Drama para pequeños productores del norte

Podría rematarse el campo donde residen 50 familias que viven de la cría del cabrito, la producción de carbón de leña y la apicultura.
Medio centenar de pequeños productores del norte provincial, varios de los cuales están nucleados dentro del Movimiento de Campesinos de Córdoba temen perder las tierras que trabajan desde hace décadas en el marco del proceso de quiebra y liquidación de los bienes de la desaparecida empresa Feigin.

Estas familias que ocupan distintas fracciones del campo Libertad, en proximidades de la localidad de Quilino, se dedican a la producción intensiva de cabritos (tienen en total más de 5 mil animales), de ganado ovino, de miel y de carbón de leña desde tiempos inmemoriales.
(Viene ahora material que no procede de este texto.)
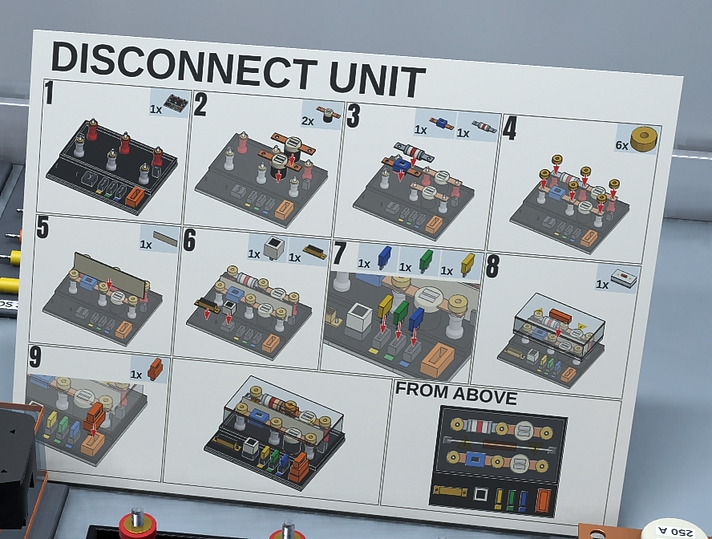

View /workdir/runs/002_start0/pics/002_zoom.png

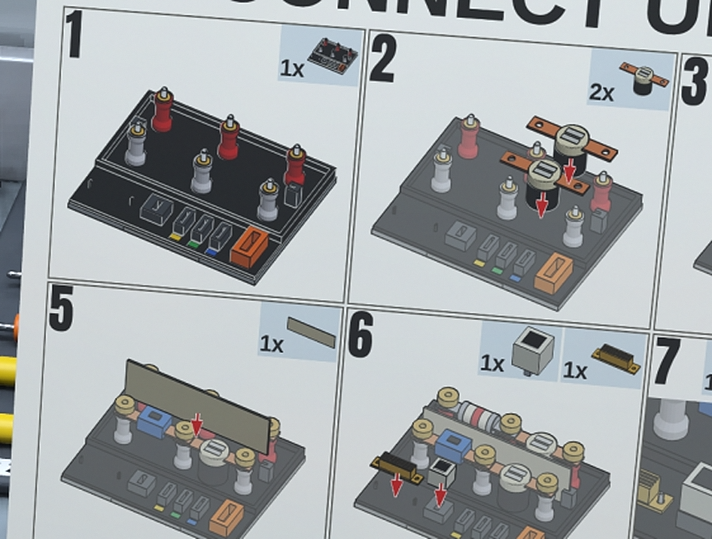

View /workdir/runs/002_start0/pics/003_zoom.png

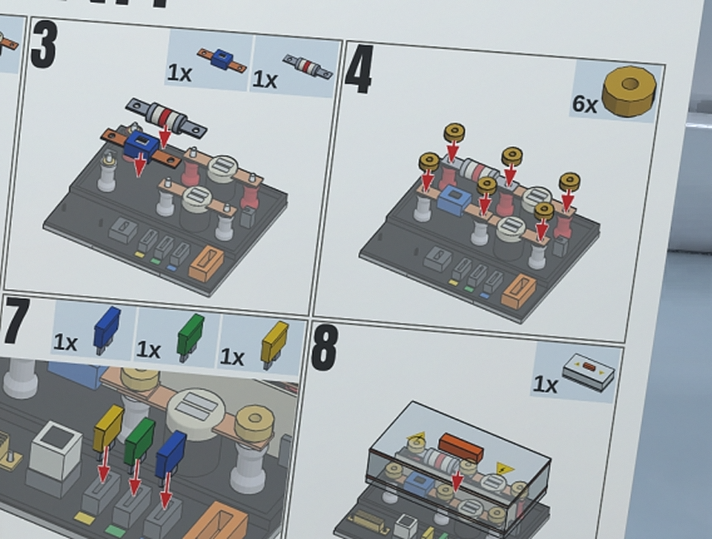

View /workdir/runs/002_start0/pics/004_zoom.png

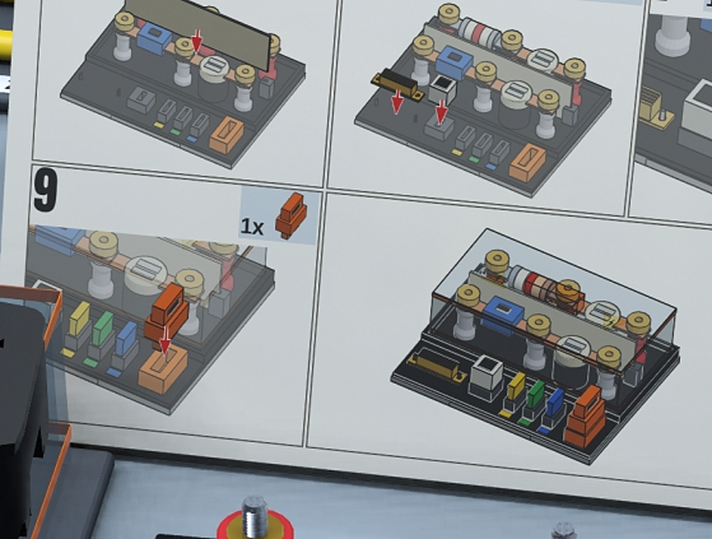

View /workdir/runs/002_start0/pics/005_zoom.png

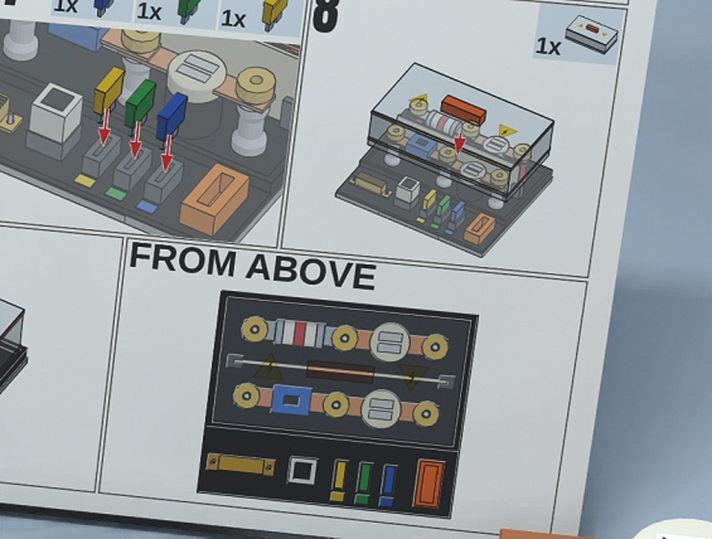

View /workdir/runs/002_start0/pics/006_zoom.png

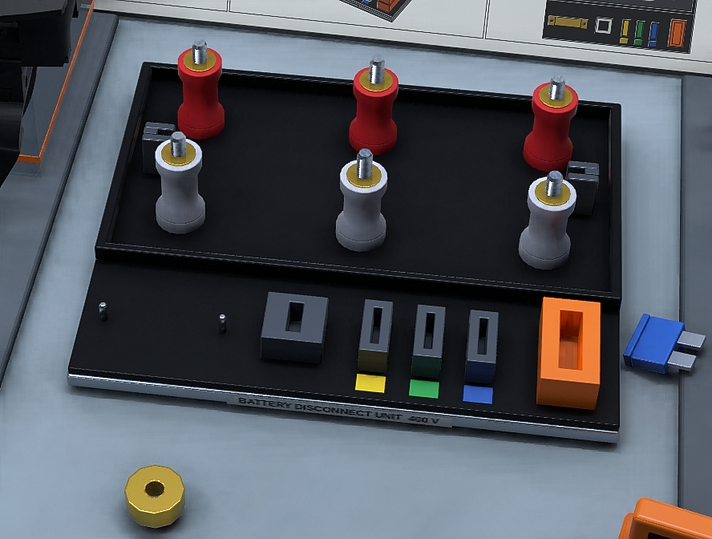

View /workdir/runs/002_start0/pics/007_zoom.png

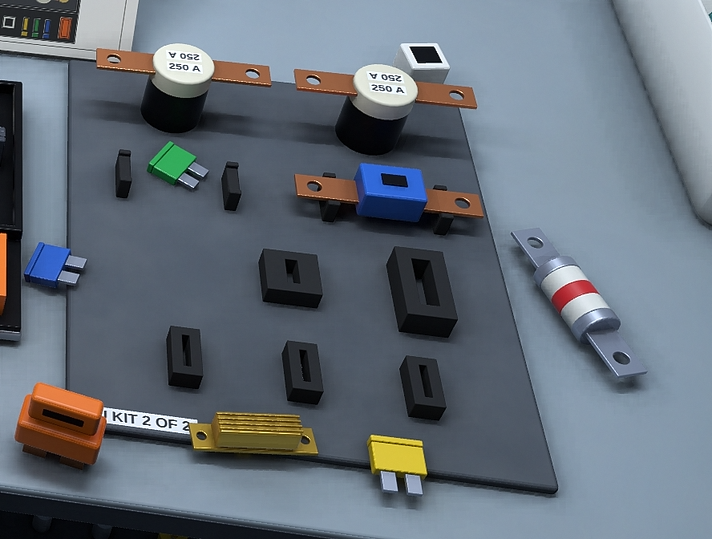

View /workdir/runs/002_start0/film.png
En algunos casos representan la cuarta y en otros la tercera generación familiar dedicada a estas actividades en el mismo predio de 13 mil hectáreas que corre serio riesgo de liquidarse por la quiebra de Feigin y que comparten en un modelo de producción ejemplar. Los dirigentes y representantes legales del Movimiento de Campesinos de Córdoba han concretado en los últimos tres años diversas gestiones para que estos productores puedan seguir con la actividad en las tierras que ocupan desde siempre y que por ello reconocen como propias.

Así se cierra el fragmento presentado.